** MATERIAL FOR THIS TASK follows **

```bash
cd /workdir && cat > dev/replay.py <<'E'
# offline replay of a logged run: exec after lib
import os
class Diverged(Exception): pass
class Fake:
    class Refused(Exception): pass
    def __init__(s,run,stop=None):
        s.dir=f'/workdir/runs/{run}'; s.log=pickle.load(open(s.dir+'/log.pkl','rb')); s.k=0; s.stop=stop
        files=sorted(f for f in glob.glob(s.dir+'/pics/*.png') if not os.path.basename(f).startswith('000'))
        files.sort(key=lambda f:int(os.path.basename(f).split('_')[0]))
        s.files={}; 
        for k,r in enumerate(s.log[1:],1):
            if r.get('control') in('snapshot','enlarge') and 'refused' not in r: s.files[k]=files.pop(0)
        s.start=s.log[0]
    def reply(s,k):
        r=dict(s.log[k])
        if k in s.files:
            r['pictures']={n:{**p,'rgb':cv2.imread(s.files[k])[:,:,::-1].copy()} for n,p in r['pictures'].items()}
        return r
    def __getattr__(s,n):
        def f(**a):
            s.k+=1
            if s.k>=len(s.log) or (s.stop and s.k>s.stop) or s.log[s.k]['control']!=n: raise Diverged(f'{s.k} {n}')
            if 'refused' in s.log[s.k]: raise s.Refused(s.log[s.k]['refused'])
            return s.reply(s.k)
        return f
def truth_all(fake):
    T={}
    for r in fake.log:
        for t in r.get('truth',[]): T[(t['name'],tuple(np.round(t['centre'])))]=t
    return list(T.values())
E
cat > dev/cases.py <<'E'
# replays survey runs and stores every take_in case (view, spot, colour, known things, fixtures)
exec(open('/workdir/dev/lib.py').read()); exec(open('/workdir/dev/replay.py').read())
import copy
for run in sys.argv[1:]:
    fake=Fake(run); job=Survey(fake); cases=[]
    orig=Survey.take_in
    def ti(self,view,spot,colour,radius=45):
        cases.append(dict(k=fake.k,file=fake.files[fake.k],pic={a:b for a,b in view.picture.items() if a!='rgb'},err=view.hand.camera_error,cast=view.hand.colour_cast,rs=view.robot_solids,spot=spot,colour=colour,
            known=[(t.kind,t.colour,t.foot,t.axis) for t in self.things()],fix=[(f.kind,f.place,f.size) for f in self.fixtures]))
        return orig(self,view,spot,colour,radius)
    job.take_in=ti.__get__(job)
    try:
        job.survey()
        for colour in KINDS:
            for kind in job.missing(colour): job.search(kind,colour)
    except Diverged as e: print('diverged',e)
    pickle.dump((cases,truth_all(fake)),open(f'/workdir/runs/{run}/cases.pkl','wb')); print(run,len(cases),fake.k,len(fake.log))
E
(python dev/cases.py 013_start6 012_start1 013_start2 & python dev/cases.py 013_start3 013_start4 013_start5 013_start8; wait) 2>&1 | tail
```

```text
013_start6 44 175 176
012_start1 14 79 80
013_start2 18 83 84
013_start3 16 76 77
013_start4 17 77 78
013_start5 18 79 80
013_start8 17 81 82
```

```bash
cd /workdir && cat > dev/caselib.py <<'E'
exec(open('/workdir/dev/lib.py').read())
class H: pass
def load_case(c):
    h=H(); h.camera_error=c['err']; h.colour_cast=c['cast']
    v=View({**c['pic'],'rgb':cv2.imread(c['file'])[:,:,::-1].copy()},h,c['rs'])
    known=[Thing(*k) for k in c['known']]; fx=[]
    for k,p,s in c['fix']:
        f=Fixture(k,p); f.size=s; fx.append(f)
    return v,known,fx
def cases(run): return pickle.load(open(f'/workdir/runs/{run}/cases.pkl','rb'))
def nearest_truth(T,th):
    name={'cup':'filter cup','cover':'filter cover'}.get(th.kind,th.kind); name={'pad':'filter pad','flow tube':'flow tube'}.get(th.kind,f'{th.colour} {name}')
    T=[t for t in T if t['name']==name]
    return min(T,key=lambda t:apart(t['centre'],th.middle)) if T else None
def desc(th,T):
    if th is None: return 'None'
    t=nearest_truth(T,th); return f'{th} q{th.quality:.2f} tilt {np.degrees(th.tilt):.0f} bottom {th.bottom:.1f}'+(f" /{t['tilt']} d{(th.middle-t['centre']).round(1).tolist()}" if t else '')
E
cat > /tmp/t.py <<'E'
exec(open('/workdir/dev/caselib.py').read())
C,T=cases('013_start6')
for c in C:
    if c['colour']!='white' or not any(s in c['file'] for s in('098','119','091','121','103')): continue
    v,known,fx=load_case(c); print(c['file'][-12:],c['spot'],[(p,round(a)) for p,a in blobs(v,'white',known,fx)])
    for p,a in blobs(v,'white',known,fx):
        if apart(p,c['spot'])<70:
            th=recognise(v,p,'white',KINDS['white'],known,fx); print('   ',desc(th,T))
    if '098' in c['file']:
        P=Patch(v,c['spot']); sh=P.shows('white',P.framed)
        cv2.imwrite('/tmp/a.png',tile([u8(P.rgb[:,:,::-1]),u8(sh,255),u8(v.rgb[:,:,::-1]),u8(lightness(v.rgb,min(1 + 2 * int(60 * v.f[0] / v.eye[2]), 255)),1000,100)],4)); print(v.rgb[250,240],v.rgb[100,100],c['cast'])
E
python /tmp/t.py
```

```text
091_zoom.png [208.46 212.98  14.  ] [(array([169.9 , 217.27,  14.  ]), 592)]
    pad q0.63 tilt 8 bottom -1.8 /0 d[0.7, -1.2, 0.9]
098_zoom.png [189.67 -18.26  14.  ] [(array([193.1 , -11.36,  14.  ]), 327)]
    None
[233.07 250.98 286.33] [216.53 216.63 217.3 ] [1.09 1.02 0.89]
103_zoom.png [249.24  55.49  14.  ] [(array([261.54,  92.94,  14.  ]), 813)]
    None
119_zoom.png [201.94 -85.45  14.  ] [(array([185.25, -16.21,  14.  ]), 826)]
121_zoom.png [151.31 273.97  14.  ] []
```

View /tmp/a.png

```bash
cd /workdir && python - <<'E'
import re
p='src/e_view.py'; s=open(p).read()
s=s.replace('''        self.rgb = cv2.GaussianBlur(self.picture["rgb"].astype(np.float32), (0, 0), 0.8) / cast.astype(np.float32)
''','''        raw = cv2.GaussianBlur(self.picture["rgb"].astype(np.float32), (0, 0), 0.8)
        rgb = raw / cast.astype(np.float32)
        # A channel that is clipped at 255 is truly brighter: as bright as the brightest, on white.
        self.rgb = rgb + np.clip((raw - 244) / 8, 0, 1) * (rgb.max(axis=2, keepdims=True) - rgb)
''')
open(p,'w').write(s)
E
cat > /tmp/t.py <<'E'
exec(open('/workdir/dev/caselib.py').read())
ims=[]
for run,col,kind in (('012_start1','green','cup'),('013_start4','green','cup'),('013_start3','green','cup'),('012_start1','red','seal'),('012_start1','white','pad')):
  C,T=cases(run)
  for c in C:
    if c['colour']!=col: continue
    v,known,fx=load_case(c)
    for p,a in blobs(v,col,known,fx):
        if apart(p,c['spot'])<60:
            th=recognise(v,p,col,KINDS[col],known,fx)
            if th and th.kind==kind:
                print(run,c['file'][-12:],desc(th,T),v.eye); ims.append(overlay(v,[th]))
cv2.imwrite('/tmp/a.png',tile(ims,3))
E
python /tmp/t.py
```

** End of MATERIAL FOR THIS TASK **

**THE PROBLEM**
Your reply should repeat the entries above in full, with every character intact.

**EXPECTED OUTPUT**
```bash
cd /workdir && cat > dev/replay.py <<'E'
# offline replay of a logged run: exec after lib
import os
class Diverged(Exception): pass
class Fake:
    class Refused(Exception): pass
    def __init__(s,run,stop=None):
        s.dir=f'/workdir/runs/{run}'; s.log=pickle.load(open(s.dir+'/log.pkl','rb')); s.k=0; s.stop=stop
        files=sorted(f for f in glob.glob(s.dir+'/pics/*.png') if not os.path.basename(f).startswith('000'))
        files.sort(key=lambda f:int(os.path.basename(f).split('_')[0]))
        s.files={}; 
        for k,r in enumerate(s.log[1:],1):
            if r.get('control') in('snapshot','enlarge') and 'refused' not in r: s.files[k]=files.pop(0)
        s.start=s.log[0]
    def reply(s,k):
        r=dict(s.log[k])
        if k in s.files:
            r['pictures']={n:{**p,'rgb':cv2.imread(s.files[k])[:,:,::-1].copy()} for n,p in r['pictures'].items()}
        return r
    def __getattr__(s,n):
        def f(**a):
            s.k+=1
            if s.k>=len(s.log) or (s.stop and s.k>s.stop) or s.log[s.k]['control']!=n: raise Diverged(f'{s.k} {n}')
            if 'refused' in s.log[s.k]: raise s.Refused(s.log[s.k]['refused'])
            return s.reply(s.k)
        return f
def truth_all(fake):
    T={}
    for r in fake.log:
        for t in r.get('truth',[]): T[(t['name'],tuple(np.round(t['centre'])))]=t
    return list(T.values())
E
cat > dev/cases.py <<'E'
# replays survey runs and stores every take_in case (view, spot, colour, known things, fixtures)
exec(open('/workdir/dev/lib.py').read()); exec(open('/workdir/dev/replay.py').read())
import copy
for run in sys.argv[1:]:
    fake=Fake(run); job=Survey(fake); cases=[]
    orig=Survey.take_in
    def ti(self,view,spot,colour,radius=45):
        cases.append(dict(k=fake.k,file=fake.files[fake.k],pic={a:b for a,b in view.picture.items() if a!='rgb'},err=view.hand.camera_error,cast=view.hand.colour_cast,rs=view.robot_solids,spot=spot,colour=colour,
            known=[(t.kind,t.colour,t.foot,t.axis) for t in self.things()],fix=[(f.kind,f.place,f.size) for f in self.fixtures]))
        return orig(self,view,spot,colour,radius)
    job.take_in=ti.__get__(job)
    try:
        job.survey()
        for colour in KINDS:
            for kind in job.missing(colour): job.search(kind,colour)
    except Diverged as e: print('diverged',e)
    pickle.dump((cases,truth_all(fake)),open(f'/workdir/runs/{run}/cases.pkl','wb')); print(run,len(cases),fake.k,len(fake.log))
E
(python dev/cases.py 013_start6 012_start1 013_start2 & python dev/cases.py 013_start3 013_start4 013_start5 013_start8; wait) 2>&1 | tail
```

```text
013_start6 44 175 176
012_start1 14 79 80
013_start2 18 83 84
013_start3 16 76 77
013_start4 17 77 78
013_start5 18 79 80
013_start8 17 81 82
```

```bash
cd /workdir && cat > dev/caselib.py <<'E'
exec(open('/workdir/dev/lib.py').read())
class H: pass
def load_case(c):
    h=H(); h.camera_error=c['err']; h.colour_cast=c['cast']
    v=View({**c['pic'],'rgb':cv2.imread(c['file'])[:,:,::-1].copy()},h,c['rs'])
    known=[Thing(*k) for k in c['known']]; fx=[]
    for k,p,s in c['fix']:
        f=Fixture(k,p); f.size=s; fx.append(f)
    return v,known,fx
def cases(run): return pickle.load(open(f'/workdir/runs/{run}/cases.pkl','rb'))
def nearest_truth(T,th):
    name={'cup':'filter cup','cover':'filter cover'}.get(th.kind,th.kind); name={'pad':'filter pad','flow tube':'flow tube'}.get(th.kind,f'{th.colour} {name}')
    T=[t for t in T if t['name']==name]
    return min(T,key=lambda t:apart(t['centre'],th.middle)) if T else None
def desc(th,T):
    if th is None: return 'None'
    t=nearest_truth(T,th); return f'{th} q{th.quality:.2f} tilt {np.degrees(th.tilt):.0f} bottom {th.bottom:.1f}'+(f" /{t['tilt']} d{(th.middle-t['centre']).round(1).tolist()}" if t else '')
E
cat > /tmp/t.py <<'E'
exec(open('/workdir/dev/caselib.py').read())
C,T=cases('013_start6')
for c in C:
    if c['colour']!='white' or not any(s in c['file'] for s in('098','119','091','121','103')): continue
    v,known,fx=load_case(c); print(c['file'][-12:],c['spot'],[(p,round(a)) for p,a in blobs(v,'white',known,fx)])
    for p,a in blobs(v,'white',known,fx):
        if apart(p,c['spot'])<70:
            th=recognise(v,p,'white',KINDS['white'],known,fx); print('   ',desc(th,T))
    if '098' in c['file']:
        P=Patch(v,c['spot']); sh=P.shows('white',P.framed)
        cv2.imwrite('/tmp/a.png',tile([u8(P.rgb[:,:,::-1]),u8(sh,255),u8(v.rgb[:,:,::-1]),u8(lightness(v.rgb,min(1 + 2 * int(60 * v.f[0] / v.eye[2]), 255)),1000,100)],4)); print(v.rgb[250,240],v.rgb[100,100],c['cast'])
E
python /tmp/t.py
```

```text
091_zoom.png [208.46 212.98  14.  ] [(array([169.9 , 217.27,  14.  ]), 592)]
    pad q0.63 tilt 8 bottom -1.8 /0 d[0.7, -1.2, 0.9]
098_zoom.png [189.67 -18.26  14.  ] [(array([193.1 , -11.36,  14.  ]), 327)]
    None
[233.07 250.98 286.33] [216.53 216.63 217.3 ] [1.09 1.02 0.89]
103_zoom.png [249.24  55.49  14.  ] [(array([261.54,  92.94,  14.  ]), 813)]
    None
119_zoom.png [201.94 -85.45  14.  ] [(array([185.25, -16.21,  14.  ]), 826)]
121_zoom.png [151.31 273.97  14.  ] []
```

View /tmp/a.png

```bash
cd /workdir && python - <<'E'
import re
p='src/e_view.py'; s=open(p).read()
s=s.replace('''        self.rgb = cv2.GaussianBlur(self.picture["rgb"].astype(np.float32), (0, 0), 0.8) / cast.astype(np.float32)
''','''        raw = cv2.GaussianBlur(self.picture["rgb"].astype(np.float32), (0, 0), 0.8)
        rgb = raw / cast.astype(np.float32)
        # A channel that is clipped at 255 is truly brighter: as bright as the brightest, on white.
        self.rgb = rgb + np.clip((raw - 244) / 8, 0, 1) * (rgb.max(axis=2, keepdims=True) - rgb)
''')
open(p,'w').write(s)
E
cat > /tmp/t.py <<'E'
exec(open('/workdir/dev/caselib.py').read())
ims=[]
for run,col,kind in (('012_start1','green','cup'),('013_start4','green','cup'),('013_start3','green','cup'),('012_start1','red','seal'),('012_start1','white','pad')):
  C,T=cases(run)
  for c in C:
    if c['colour']!=col: continue
    v,known,fx=load_case(c)
    for p,a in blobs(v,col,known,fx):
        if apart(p,c['spot'])<60:
            th=recognise(v,p,col,KINDS[col],known,fx)
            if th and th.kind==kind:
                print(run,c['file'][-12:],desc(th,T),v.eye); ims.append(overlay(v,[th]))
cv2.imwrite('/tmp/a.png',tile(ims,3))
E
python /tmp/t.py
```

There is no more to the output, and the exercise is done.